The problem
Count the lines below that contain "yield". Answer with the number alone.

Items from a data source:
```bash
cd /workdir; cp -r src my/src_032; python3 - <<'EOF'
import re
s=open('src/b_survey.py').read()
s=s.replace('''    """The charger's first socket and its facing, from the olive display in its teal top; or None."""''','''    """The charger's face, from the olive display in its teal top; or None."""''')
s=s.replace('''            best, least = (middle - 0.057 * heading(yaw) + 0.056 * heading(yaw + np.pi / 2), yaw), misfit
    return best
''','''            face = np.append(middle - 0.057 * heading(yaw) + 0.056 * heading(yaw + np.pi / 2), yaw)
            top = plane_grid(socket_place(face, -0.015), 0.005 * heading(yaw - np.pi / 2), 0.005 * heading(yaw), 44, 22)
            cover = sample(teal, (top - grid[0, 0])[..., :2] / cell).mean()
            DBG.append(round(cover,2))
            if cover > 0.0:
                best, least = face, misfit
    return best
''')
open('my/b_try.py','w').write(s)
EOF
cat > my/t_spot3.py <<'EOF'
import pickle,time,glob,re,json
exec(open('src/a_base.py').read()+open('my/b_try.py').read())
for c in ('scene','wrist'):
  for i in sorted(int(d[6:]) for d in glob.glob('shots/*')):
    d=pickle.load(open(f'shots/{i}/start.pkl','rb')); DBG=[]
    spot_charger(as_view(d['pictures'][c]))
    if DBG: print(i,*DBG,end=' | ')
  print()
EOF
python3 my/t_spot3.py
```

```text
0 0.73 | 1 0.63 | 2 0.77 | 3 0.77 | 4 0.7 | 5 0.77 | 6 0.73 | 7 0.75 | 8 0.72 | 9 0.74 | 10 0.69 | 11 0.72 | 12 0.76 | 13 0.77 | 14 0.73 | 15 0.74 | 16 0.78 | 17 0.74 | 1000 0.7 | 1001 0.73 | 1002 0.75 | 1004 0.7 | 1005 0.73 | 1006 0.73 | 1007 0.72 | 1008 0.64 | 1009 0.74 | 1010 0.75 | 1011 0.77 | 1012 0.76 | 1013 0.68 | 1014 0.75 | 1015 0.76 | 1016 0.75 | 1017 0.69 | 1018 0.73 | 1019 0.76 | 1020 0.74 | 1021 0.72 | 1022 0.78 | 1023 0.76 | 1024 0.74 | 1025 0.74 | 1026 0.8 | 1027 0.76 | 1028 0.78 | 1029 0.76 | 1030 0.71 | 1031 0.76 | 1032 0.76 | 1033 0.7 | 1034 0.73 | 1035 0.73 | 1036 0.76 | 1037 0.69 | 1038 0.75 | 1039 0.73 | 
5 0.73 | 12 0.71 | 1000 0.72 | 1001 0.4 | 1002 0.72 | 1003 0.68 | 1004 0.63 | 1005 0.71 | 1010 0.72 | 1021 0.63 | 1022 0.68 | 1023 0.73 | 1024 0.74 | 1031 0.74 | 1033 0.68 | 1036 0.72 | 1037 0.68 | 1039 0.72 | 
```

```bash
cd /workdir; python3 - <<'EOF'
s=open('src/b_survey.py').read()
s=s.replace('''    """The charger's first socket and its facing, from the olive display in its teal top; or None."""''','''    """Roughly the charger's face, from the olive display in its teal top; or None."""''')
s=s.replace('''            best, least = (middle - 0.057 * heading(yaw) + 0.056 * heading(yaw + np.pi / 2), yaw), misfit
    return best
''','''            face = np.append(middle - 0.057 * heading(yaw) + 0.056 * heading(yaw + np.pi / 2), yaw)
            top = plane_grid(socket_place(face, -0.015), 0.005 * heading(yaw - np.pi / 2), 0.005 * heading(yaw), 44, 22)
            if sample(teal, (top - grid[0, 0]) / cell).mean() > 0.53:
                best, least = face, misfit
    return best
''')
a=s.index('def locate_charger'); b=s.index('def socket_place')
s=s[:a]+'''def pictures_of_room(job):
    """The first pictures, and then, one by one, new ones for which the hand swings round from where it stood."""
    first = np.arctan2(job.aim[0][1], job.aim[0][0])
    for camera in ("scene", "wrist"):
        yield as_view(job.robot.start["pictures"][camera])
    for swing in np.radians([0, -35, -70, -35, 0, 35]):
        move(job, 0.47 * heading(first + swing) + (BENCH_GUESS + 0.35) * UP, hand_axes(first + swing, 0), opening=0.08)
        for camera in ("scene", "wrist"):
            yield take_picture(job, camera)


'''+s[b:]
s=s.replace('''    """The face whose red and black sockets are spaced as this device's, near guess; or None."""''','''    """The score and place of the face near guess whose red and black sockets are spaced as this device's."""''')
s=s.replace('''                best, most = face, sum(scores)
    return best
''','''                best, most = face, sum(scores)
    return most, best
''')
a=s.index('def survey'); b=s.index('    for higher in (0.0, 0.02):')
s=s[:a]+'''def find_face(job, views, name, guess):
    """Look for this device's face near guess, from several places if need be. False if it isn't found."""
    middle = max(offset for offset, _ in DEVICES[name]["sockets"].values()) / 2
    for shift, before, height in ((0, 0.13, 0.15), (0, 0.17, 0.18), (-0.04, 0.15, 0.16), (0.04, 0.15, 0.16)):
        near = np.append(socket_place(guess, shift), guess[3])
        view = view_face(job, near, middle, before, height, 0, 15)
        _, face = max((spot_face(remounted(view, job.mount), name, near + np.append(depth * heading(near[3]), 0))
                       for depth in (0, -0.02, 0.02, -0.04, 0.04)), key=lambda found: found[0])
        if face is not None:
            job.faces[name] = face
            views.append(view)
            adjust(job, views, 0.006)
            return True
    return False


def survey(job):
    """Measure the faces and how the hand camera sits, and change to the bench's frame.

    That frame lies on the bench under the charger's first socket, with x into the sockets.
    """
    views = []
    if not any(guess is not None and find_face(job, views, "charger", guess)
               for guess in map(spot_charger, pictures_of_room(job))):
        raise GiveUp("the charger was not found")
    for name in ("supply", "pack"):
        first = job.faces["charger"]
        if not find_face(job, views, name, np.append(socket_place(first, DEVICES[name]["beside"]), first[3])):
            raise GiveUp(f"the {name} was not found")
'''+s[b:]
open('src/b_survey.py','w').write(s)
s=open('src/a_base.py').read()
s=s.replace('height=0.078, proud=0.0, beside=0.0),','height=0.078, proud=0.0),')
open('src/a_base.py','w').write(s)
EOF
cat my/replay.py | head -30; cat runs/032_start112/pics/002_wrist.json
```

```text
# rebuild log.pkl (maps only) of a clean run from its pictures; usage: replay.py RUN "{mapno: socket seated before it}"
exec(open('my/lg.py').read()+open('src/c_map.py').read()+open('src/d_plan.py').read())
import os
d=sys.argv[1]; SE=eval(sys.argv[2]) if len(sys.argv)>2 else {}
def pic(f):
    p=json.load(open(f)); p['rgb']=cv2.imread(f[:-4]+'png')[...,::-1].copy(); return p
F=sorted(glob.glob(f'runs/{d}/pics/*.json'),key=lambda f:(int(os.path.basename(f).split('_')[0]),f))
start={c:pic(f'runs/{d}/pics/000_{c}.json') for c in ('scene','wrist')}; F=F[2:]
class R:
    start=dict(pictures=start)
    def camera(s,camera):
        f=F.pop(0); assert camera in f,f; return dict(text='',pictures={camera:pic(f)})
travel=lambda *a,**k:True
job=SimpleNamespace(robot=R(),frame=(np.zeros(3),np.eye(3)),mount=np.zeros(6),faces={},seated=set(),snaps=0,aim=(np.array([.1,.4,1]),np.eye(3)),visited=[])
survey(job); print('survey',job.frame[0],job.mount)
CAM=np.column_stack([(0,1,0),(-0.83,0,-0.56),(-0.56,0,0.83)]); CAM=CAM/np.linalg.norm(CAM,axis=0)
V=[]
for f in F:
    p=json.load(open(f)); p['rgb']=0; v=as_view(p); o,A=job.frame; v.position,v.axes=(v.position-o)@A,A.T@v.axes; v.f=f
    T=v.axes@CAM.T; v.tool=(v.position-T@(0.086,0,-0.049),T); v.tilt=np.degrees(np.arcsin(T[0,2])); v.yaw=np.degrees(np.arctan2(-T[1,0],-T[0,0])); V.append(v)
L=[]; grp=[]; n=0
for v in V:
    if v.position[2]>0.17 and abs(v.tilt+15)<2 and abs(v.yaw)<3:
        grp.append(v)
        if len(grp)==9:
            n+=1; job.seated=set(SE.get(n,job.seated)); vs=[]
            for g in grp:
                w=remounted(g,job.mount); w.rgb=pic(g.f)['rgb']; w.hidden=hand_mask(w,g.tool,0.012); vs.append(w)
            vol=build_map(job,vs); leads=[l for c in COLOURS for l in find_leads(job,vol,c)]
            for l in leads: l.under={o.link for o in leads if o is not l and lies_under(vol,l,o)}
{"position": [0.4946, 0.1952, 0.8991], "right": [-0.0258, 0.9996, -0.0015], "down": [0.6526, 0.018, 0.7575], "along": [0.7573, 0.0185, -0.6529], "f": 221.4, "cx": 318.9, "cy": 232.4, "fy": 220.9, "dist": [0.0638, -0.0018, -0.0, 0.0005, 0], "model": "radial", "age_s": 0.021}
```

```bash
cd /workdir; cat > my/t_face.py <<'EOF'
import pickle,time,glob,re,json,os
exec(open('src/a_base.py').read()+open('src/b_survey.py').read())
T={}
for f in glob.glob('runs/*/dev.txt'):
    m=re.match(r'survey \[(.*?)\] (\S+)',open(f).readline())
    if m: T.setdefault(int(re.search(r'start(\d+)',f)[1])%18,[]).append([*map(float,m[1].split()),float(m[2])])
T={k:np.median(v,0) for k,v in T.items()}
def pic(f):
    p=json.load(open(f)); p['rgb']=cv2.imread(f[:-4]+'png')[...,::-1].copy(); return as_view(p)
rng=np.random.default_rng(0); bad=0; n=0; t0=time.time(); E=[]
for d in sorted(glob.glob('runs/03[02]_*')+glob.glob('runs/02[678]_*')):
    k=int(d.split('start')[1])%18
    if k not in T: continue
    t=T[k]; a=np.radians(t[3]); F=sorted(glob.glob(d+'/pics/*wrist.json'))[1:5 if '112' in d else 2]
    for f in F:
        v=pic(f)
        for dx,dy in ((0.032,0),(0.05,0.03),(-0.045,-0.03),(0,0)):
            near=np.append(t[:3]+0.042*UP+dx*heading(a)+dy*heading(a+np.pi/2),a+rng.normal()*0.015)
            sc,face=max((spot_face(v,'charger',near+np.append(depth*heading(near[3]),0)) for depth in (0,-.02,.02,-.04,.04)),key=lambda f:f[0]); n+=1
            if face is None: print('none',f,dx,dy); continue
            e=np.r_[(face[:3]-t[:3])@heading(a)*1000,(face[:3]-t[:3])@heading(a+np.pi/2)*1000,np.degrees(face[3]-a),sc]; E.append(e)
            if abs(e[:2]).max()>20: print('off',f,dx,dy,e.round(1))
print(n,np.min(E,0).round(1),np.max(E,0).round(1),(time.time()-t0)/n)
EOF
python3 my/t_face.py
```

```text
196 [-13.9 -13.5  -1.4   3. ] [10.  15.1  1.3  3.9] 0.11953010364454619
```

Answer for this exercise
2